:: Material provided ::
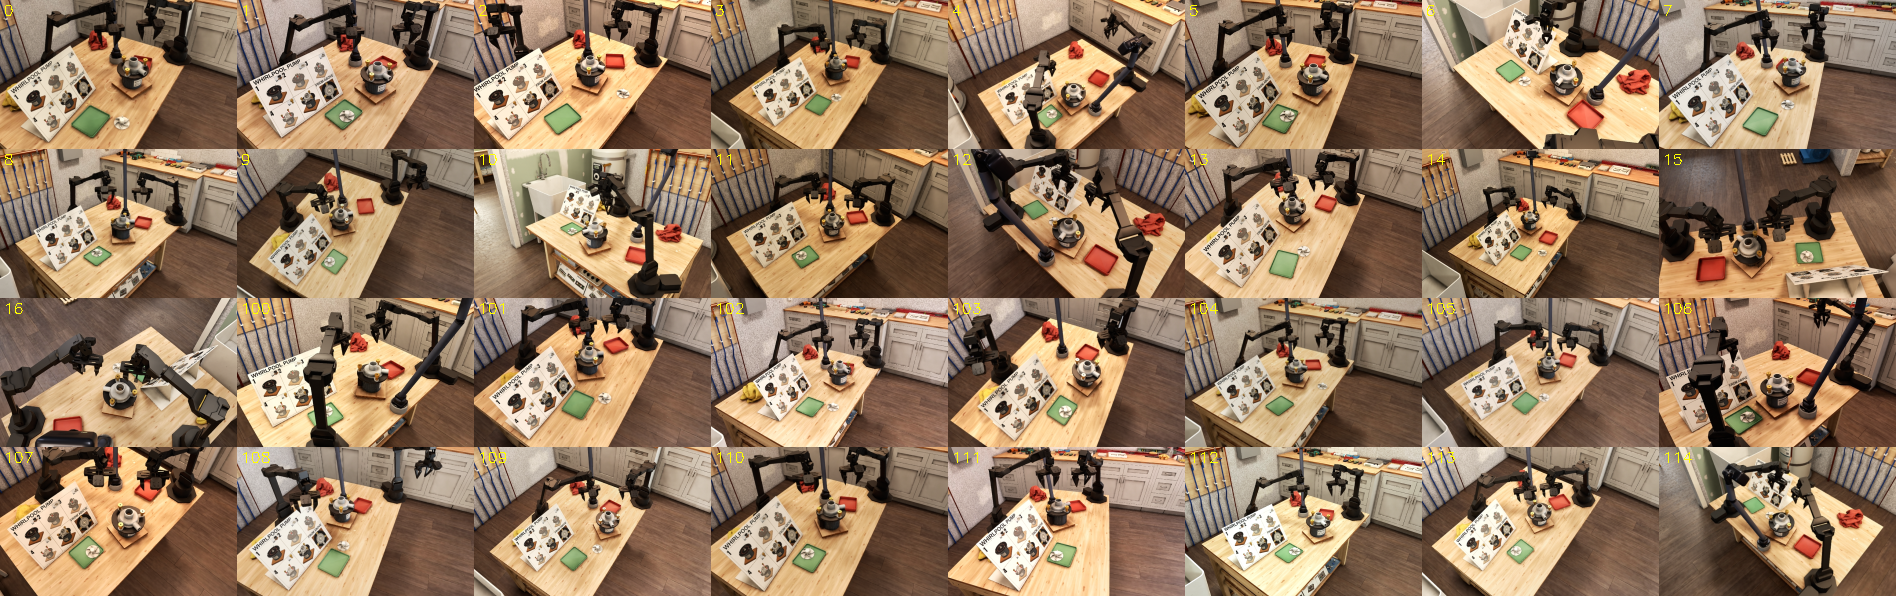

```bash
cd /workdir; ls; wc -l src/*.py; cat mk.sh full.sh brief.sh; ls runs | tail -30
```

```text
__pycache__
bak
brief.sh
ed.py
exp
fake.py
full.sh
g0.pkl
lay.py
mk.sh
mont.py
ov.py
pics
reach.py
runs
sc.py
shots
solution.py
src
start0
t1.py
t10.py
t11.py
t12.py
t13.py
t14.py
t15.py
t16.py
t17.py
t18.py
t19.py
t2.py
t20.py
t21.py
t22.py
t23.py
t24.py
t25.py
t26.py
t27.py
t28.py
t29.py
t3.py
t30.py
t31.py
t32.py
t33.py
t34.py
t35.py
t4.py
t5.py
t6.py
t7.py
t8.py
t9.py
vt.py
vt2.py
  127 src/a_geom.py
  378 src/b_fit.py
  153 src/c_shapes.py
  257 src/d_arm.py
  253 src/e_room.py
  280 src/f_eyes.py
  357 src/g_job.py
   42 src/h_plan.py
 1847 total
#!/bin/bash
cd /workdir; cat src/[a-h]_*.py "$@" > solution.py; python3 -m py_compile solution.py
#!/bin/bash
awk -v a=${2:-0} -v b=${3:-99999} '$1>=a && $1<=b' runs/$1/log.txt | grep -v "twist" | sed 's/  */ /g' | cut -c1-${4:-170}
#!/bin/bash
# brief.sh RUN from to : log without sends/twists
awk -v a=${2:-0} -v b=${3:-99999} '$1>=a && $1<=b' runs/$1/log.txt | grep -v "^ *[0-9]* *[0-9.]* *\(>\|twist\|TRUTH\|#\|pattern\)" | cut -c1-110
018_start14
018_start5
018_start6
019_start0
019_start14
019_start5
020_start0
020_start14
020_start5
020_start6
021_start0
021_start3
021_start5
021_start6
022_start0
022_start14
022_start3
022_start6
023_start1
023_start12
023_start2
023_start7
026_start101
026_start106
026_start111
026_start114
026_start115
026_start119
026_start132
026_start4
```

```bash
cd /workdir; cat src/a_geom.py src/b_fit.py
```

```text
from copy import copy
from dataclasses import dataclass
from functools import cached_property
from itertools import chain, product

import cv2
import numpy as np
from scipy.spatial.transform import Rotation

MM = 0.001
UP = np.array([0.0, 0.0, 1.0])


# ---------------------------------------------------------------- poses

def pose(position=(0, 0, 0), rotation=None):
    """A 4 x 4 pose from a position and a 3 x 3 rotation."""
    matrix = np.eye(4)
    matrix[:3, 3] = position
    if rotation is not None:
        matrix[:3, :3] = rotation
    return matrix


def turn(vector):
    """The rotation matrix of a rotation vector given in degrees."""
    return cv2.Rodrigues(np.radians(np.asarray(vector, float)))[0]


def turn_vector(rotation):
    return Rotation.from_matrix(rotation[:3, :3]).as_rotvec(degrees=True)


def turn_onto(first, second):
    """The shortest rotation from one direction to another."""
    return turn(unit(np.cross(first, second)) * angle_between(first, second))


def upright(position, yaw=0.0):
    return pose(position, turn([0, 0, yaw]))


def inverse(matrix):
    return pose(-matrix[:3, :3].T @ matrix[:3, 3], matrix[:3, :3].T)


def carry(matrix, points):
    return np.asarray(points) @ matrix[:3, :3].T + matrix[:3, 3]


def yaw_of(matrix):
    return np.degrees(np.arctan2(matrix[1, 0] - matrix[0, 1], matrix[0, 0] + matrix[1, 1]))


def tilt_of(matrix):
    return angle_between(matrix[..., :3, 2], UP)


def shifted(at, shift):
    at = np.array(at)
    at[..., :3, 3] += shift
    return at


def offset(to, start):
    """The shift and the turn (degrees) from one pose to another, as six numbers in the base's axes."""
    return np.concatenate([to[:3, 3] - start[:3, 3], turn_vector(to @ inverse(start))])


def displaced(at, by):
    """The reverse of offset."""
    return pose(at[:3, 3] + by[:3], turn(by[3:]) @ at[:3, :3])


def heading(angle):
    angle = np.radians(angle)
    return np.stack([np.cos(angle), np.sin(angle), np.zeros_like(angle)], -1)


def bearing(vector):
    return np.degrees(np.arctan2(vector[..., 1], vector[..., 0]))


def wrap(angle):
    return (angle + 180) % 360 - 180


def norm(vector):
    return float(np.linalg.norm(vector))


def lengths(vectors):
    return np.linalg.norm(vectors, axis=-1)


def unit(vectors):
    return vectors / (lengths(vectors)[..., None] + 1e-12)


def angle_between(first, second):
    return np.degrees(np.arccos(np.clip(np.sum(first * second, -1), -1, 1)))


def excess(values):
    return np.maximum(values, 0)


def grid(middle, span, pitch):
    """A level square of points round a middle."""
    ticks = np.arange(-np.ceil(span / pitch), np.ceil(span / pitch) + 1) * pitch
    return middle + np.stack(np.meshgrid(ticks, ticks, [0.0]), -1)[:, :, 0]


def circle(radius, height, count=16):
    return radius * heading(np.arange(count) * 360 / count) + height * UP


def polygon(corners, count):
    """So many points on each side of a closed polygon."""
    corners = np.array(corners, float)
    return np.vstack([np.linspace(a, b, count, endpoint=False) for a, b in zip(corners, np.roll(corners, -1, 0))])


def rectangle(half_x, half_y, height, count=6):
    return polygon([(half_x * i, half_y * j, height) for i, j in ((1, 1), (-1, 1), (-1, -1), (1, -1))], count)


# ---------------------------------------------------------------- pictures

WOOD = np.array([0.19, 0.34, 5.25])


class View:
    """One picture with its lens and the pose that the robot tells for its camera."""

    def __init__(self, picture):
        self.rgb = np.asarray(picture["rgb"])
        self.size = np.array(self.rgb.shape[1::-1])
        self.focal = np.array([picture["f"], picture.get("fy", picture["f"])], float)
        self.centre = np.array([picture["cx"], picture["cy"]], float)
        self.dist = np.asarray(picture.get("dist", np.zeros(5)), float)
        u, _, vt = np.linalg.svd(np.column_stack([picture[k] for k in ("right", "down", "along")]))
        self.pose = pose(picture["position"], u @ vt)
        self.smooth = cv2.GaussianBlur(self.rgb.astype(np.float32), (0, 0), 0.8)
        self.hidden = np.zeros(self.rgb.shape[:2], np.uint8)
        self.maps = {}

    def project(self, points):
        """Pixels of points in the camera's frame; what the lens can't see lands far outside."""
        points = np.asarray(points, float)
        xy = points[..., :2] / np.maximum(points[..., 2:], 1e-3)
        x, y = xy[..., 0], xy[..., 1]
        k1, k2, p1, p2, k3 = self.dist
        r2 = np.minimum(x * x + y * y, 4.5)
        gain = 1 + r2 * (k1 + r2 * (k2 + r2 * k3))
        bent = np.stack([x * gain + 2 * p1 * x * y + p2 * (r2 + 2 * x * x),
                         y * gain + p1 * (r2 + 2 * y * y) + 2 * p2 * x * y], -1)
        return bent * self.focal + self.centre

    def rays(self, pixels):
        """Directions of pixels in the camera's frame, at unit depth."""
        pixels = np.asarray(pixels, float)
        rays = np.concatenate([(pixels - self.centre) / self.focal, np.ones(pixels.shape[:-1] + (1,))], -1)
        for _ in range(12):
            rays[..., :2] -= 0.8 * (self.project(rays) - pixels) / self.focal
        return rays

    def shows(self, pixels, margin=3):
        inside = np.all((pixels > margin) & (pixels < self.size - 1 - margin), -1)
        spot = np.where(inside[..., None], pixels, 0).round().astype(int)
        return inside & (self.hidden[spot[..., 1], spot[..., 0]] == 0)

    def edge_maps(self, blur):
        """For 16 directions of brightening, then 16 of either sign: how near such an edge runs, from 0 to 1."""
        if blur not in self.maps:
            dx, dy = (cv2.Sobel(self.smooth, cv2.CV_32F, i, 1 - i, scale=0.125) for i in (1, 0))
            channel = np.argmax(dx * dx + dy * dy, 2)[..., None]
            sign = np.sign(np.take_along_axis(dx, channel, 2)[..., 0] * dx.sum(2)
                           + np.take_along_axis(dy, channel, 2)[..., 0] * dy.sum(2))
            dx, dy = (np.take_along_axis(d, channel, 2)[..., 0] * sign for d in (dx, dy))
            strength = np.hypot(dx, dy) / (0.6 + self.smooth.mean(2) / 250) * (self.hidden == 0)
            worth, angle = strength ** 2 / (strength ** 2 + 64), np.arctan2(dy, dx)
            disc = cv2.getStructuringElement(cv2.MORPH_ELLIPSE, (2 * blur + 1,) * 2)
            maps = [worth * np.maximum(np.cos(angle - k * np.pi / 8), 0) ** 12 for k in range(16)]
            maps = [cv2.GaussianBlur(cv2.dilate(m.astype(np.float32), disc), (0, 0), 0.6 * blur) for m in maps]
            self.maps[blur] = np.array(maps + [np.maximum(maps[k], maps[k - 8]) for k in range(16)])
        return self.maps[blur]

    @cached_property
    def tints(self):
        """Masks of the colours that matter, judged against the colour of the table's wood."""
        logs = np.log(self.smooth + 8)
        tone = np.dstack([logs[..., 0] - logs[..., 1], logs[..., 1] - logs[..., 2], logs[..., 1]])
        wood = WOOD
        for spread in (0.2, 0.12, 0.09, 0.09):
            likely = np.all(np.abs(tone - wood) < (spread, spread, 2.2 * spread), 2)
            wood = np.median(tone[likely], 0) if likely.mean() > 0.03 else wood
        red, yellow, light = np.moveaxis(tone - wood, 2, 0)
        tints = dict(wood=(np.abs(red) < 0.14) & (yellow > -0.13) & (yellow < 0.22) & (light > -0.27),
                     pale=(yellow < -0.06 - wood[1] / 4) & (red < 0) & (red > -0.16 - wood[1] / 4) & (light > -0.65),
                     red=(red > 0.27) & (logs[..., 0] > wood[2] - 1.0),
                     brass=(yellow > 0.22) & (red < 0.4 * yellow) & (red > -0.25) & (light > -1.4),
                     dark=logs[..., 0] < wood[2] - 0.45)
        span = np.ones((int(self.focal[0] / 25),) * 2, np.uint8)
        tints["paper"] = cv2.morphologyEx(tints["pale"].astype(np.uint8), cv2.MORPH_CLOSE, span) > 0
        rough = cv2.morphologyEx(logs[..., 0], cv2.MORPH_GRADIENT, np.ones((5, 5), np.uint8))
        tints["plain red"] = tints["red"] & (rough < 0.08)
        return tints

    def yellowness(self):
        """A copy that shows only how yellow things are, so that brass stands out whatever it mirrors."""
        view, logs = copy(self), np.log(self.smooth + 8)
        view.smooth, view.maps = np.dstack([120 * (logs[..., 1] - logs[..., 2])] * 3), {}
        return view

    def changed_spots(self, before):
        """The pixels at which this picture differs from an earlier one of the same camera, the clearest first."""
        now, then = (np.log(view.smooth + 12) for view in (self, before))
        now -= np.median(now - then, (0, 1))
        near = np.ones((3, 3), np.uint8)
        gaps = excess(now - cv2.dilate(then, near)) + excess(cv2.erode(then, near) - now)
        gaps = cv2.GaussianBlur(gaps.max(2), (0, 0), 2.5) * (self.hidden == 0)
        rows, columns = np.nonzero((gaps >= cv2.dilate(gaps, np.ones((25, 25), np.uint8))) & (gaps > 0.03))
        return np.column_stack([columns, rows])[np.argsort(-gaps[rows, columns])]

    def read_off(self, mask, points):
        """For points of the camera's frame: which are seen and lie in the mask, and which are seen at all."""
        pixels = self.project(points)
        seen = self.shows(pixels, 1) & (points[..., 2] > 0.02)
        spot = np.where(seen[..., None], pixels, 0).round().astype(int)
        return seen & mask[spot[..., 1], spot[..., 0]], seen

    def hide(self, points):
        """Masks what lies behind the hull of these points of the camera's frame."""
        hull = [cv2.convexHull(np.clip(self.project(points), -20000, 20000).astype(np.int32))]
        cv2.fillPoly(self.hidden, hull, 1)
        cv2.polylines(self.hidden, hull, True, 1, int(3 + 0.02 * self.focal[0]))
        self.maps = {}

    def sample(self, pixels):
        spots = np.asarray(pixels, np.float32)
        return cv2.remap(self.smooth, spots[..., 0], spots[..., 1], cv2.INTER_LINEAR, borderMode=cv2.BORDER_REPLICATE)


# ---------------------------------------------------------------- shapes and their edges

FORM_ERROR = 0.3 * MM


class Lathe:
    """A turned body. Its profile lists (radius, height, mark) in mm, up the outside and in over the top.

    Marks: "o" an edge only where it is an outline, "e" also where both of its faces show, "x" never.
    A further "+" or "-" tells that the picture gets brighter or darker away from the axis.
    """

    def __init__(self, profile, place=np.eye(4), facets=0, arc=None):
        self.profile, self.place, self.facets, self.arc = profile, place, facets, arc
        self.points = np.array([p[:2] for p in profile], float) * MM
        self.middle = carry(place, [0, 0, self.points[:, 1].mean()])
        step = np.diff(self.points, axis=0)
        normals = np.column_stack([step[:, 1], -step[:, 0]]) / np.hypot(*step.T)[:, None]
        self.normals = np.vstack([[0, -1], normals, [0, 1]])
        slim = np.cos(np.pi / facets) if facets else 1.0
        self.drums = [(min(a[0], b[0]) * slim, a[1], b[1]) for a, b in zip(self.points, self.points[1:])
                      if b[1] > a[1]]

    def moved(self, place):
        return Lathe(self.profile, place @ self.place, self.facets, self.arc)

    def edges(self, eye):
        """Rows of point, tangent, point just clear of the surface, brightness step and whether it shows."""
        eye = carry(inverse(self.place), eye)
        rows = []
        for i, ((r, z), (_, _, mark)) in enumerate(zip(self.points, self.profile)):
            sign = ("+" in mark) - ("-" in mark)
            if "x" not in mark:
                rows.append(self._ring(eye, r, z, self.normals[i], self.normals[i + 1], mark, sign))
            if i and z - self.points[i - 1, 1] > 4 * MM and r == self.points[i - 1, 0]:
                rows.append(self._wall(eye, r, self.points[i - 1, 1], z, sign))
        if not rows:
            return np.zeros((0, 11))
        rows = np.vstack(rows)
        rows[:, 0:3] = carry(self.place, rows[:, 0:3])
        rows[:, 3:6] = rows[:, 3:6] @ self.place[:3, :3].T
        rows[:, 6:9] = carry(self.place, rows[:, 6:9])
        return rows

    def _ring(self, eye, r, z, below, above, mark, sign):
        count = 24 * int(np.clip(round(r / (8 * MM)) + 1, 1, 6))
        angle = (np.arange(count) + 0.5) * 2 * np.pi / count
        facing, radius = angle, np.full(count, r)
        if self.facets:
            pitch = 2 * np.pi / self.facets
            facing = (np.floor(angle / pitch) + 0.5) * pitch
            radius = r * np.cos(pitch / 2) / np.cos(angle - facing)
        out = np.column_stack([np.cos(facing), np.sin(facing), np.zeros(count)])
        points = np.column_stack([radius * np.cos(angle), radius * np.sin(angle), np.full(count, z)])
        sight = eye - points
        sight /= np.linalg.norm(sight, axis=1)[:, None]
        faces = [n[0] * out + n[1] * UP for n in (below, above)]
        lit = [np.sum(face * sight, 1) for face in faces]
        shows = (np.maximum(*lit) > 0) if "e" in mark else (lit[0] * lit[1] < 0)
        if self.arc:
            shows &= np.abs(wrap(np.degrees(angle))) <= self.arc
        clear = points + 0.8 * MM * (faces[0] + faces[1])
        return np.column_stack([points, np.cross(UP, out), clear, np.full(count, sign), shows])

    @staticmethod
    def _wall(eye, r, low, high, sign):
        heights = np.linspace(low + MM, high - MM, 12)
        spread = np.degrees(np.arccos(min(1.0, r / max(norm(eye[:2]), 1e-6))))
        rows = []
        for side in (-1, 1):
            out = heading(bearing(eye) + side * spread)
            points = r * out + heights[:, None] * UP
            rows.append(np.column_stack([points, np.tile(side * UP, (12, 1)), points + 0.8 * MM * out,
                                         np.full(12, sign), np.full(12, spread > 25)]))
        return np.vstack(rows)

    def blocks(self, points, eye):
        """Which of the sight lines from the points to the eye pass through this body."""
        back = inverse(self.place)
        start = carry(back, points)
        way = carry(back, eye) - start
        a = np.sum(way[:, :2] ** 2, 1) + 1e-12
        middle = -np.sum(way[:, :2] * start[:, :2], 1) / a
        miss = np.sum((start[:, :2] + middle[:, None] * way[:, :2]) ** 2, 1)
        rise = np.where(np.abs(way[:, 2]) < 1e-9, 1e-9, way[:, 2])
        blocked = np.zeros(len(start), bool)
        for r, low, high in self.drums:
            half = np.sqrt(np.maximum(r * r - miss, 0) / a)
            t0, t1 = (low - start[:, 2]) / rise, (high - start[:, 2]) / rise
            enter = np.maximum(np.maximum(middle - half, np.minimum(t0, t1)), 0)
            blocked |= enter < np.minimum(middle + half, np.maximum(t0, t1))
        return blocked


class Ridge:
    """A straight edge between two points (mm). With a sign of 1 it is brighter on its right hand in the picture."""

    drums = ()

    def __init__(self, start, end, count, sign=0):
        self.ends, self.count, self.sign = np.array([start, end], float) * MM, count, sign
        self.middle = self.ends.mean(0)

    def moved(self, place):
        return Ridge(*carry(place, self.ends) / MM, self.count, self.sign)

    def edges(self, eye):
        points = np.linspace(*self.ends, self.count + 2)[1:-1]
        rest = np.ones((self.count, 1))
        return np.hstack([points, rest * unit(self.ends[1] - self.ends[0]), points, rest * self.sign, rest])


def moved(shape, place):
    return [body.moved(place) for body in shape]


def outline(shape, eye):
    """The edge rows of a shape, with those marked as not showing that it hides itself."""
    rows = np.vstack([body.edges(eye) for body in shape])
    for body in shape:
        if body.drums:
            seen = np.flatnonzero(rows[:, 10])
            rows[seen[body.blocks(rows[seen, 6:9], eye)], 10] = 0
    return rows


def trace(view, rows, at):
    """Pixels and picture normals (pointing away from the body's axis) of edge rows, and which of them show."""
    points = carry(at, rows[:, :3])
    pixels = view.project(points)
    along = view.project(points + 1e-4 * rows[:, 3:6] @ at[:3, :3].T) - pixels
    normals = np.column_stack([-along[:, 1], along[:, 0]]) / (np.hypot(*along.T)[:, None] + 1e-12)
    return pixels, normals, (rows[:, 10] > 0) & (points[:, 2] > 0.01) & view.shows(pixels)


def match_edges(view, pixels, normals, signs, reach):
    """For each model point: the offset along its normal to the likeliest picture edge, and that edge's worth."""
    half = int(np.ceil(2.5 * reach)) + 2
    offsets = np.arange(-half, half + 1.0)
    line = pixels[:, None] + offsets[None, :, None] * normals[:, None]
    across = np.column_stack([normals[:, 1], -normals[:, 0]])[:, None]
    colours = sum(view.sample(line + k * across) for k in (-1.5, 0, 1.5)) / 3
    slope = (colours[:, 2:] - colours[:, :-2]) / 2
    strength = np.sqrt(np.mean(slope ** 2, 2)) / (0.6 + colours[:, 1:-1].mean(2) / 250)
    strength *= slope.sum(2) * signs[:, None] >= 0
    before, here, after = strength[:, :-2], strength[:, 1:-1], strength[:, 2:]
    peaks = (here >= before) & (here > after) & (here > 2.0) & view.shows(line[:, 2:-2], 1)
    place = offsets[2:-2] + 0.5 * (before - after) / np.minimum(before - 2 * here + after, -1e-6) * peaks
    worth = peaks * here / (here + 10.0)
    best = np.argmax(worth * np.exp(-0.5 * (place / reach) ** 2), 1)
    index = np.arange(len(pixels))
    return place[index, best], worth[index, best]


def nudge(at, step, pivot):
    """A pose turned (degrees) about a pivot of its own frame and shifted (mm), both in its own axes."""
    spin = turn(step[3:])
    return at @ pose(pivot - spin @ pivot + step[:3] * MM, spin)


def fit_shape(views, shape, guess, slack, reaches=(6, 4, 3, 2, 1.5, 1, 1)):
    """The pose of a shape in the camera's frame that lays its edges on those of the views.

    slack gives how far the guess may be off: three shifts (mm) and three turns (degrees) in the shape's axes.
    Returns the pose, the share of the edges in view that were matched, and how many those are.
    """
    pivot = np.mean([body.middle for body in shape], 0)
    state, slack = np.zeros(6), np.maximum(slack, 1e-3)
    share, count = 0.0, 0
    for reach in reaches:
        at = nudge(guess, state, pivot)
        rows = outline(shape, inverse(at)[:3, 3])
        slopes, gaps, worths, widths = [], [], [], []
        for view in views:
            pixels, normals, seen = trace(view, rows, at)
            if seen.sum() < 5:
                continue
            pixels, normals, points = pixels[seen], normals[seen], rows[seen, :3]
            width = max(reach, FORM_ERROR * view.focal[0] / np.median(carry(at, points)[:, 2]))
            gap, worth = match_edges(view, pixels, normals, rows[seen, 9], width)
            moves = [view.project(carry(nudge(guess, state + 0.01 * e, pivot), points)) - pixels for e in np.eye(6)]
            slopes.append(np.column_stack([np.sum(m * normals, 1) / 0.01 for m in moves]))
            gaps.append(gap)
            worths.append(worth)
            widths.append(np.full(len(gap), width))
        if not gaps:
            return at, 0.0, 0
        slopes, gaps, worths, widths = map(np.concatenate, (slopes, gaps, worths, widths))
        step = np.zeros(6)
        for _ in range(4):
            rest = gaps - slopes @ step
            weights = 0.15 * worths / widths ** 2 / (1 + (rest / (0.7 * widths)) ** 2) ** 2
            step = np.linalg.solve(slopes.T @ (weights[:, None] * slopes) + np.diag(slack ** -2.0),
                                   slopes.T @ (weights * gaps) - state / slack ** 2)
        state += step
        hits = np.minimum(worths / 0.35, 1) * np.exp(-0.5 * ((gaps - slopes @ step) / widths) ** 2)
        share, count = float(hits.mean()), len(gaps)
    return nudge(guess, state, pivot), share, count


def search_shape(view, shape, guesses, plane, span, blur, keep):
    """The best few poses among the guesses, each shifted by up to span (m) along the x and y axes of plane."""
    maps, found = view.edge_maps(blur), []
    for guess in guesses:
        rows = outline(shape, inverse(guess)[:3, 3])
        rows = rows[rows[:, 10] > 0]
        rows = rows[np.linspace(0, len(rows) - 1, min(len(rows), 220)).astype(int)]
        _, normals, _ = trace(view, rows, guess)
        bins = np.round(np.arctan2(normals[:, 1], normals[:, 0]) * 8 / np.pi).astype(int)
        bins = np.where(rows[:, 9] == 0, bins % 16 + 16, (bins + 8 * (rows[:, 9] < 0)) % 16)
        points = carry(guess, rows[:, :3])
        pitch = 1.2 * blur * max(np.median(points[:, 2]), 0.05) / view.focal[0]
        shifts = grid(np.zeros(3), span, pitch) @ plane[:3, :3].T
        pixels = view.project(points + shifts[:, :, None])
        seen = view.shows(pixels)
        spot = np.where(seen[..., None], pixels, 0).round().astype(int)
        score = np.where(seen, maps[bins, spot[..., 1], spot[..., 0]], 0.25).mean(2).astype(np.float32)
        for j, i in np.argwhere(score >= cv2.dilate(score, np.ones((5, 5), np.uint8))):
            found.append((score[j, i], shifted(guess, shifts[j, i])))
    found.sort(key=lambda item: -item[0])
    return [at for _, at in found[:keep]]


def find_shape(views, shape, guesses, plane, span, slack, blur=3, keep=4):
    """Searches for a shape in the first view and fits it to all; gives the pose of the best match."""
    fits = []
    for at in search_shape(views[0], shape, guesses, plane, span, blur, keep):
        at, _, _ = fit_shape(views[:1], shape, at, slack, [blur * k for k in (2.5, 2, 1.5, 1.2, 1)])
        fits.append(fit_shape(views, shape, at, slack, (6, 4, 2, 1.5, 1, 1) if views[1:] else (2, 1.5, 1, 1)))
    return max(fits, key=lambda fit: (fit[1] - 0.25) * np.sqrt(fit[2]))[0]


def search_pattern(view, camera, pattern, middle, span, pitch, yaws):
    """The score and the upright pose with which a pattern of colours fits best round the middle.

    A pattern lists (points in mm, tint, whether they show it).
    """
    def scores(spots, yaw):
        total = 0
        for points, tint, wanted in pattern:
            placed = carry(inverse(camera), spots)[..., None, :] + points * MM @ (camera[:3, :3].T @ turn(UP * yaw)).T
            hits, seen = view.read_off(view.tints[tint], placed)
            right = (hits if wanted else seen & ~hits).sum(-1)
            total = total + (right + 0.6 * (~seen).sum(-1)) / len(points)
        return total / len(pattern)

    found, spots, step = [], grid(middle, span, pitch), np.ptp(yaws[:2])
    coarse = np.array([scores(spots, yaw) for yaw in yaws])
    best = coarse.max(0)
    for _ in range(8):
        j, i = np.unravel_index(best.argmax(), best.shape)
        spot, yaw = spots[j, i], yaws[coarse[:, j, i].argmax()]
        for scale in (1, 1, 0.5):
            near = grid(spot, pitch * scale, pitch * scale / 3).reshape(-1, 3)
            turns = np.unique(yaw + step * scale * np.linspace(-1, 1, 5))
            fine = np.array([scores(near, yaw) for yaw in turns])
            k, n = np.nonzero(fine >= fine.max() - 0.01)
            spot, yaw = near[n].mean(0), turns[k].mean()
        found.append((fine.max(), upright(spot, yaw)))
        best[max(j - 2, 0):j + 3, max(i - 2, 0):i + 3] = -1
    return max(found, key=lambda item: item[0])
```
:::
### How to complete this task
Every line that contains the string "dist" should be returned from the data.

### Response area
        self.dist = np.asarray(picture.get("dist", np.zeros(5)), float)
        k1, k2, p1, p2, k3 = self.dist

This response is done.